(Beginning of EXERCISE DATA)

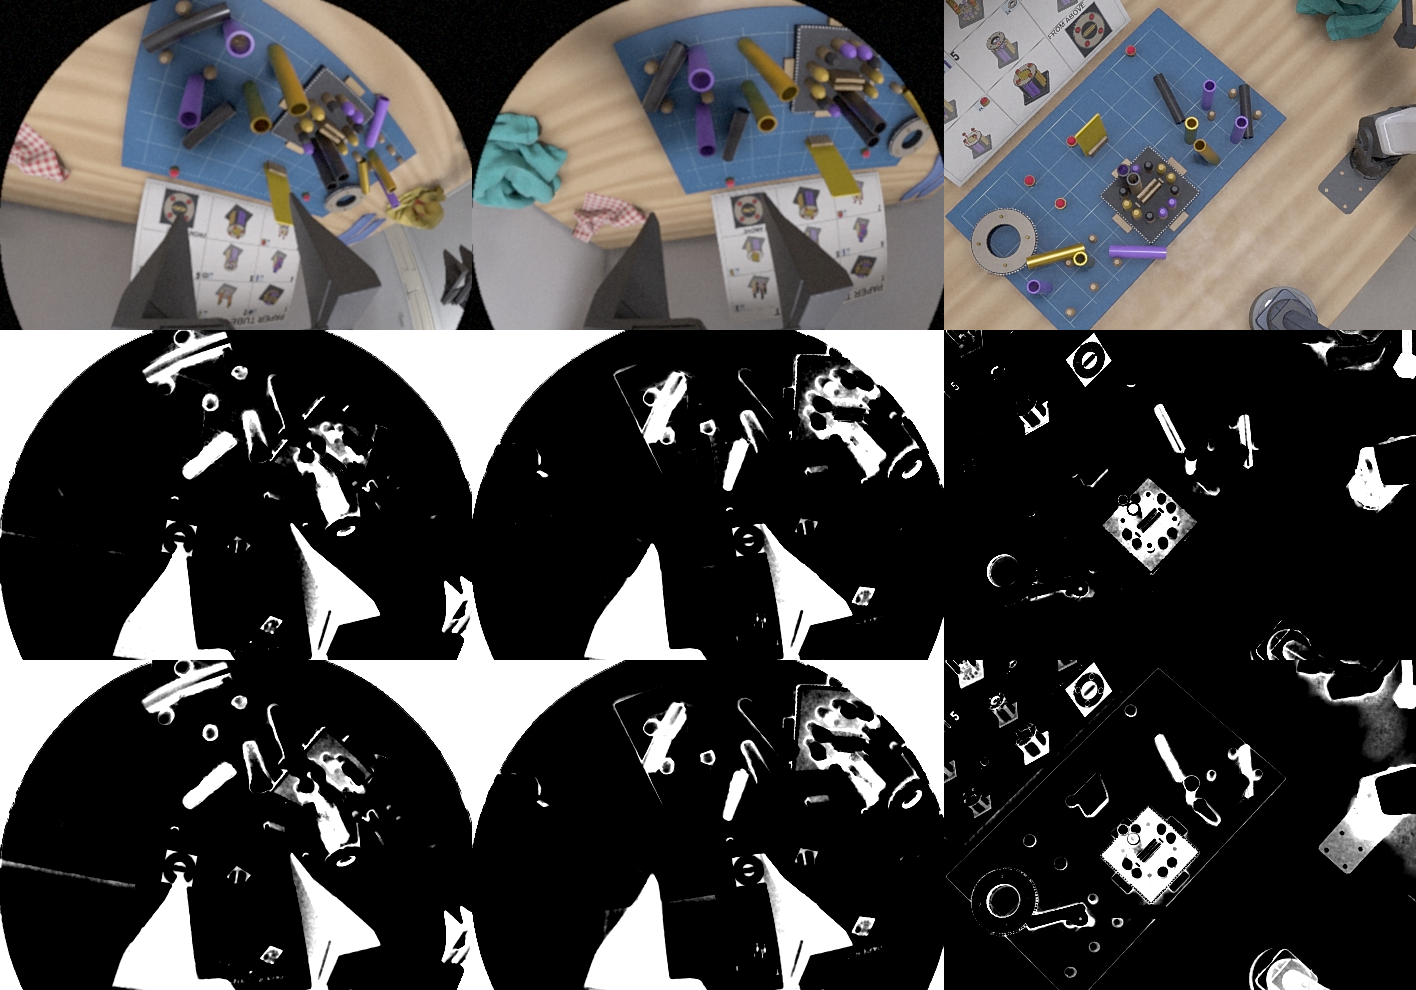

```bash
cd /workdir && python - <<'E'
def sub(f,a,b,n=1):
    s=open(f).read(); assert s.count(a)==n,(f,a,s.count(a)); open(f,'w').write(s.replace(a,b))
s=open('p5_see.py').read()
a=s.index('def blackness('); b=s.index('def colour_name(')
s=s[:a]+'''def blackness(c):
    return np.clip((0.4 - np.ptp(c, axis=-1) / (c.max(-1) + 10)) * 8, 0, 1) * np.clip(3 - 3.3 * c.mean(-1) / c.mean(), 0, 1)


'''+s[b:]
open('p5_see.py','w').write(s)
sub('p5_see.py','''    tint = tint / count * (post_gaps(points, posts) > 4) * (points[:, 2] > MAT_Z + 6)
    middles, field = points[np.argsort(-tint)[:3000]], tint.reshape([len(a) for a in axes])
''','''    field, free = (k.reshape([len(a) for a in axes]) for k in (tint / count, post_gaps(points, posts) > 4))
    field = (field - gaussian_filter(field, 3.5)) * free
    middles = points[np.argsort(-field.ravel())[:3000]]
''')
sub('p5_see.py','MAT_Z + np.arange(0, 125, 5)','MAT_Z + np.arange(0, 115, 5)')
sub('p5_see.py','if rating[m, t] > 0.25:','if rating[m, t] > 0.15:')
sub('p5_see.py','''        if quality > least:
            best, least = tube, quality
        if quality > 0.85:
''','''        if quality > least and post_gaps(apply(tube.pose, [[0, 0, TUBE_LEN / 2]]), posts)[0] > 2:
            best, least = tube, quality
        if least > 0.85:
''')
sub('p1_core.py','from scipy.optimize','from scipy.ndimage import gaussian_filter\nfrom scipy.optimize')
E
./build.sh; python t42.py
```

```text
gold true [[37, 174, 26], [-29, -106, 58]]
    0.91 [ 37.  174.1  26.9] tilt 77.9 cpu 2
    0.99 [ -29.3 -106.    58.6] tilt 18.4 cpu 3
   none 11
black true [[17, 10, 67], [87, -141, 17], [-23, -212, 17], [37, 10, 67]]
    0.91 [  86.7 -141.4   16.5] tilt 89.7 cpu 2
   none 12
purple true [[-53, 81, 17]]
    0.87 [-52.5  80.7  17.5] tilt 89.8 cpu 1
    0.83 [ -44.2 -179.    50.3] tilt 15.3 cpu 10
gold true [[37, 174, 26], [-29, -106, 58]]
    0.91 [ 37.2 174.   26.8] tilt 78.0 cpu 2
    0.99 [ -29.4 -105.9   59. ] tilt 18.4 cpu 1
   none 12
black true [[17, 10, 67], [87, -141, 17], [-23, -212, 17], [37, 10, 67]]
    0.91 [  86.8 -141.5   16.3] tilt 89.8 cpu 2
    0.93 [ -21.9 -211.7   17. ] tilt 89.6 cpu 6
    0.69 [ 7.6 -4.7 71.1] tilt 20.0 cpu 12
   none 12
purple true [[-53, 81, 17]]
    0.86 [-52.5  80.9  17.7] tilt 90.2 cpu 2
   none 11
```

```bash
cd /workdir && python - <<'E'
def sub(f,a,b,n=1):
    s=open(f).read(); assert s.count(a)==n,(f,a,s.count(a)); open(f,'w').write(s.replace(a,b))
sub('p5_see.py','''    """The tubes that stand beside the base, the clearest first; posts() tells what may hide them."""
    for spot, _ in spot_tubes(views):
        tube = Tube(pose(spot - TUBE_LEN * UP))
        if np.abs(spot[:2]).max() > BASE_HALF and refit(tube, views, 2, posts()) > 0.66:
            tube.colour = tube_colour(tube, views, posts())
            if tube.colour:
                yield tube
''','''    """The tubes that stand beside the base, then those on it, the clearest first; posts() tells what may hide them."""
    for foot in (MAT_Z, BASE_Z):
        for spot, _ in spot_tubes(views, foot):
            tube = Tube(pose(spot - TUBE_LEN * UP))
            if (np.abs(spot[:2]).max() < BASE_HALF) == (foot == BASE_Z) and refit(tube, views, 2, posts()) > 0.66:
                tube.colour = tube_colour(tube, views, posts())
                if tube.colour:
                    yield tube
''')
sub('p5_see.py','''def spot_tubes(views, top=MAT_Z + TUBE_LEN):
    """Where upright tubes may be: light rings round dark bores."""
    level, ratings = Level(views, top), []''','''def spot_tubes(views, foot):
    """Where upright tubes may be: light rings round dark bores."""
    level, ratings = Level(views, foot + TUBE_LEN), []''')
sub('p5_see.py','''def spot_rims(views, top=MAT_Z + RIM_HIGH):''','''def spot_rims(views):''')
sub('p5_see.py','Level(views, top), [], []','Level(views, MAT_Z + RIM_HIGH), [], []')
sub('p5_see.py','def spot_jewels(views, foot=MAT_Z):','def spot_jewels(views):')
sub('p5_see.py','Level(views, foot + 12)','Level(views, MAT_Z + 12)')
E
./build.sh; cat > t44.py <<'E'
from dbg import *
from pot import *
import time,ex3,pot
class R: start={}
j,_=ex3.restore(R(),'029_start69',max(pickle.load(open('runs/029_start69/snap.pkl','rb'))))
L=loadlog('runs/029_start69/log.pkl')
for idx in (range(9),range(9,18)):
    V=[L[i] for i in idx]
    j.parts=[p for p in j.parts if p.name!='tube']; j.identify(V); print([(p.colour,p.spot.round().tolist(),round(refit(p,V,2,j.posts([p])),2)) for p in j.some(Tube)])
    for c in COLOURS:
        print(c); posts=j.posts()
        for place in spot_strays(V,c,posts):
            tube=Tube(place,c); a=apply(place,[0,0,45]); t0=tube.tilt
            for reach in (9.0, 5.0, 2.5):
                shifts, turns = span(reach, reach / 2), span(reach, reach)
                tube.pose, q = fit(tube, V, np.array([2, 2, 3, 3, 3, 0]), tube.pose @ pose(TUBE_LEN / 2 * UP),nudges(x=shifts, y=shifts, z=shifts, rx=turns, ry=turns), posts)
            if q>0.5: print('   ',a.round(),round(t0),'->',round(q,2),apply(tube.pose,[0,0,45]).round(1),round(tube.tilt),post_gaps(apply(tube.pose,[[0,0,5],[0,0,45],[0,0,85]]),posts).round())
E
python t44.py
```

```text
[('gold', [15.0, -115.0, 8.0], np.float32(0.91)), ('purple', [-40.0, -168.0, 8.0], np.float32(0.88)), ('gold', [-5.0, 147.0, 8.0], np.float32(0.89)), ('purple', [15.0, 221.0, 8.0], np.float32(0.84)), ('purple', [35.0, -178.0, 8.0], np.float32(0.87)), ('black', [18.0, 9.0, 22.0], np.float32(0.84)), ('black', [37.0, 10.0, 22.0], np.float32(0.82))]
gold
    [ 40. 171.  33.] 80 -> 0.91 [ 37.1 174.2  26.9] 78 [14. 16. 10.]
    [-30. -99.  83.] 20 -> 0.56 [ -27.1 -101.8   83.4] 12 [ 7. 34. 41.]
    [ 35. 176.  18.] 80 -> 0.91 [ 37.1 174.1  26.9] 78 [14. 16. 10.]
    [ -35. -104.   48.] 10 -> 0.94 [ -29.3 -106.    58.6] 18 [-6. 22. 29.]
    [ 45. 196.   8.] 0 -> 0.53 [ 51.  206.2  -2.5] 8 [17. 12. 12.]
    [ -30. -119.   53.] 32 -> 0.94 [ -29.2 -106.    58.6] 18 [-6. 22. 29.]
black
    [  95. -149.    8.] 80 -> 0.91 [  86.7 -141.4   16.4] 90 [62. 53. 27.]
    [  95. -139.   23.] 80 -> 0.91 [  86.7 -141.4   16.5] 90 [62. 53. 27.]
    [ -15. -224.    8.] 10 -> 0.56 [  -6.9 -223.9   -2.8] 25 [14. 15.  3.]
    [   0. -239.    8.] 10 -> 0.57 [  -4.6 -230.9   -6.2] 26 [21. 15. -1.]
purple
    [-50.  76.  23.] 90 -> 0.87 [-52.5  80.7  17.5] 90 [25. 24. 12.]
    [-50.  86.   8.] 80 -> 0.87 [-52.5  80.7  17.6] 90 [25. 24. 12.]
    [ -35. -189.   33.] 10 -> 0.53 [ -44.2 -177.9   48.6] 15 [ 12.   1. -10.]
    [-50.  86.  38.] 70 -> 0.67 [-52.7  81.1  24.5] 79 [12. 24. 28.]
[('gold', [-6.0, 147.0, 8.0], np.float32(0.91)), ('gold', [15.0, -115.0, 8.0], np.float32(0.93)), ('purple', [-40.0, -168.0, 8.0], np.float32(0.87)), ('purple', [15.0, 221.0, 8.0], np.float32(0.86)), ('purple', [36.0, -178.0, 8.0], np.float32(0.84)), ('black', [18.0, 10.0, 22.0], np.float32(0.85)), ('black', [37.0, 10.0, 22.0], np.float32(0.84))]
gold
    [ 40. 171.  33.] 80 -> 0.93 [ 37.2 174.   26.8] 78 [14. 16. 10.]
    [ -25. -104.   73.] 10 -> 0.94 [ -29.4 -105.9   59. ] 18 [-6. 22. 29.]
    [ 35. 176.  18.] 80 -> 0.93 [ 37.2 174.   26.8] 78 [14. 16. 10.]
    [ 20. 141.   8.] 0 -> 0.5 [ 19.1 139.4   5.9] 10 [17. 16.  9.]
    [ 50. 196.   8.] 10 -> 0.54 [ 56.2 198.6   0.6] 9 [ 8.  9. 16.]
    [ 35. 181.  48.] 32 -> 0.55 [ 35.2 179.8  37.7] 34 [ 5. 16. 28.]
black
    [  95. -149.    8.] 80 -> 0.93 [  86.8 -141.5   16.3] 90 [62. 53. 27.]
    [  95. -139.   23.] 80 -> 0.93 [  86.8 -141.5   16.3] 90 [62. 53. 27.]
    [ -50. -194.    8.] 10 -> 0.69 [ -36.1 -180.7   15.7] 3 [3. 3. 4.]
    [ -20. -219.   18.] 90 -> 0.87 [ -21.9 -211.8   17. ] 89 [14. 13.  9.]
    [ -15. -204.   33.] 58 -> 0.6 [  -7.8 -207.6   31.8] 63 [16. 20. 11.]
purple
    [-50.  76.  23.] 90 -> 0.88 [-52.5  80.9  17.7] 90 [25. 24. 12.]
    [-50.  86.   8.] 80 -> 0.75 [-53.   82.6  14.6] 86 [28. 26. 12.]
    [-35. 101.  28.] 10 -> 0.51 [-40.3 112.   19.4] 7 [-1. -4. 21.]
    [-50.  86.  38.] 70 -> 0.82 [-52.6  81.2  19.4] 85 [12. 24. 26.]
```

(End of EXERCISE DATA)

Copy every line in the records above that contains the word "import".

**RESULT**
sub('p1_core.py','from scipy.optimize','from scipy.ndimage import gaussian_filter\nfrom scipy.optimize')
from dbg import *
from pot import *
import time,ex3,pot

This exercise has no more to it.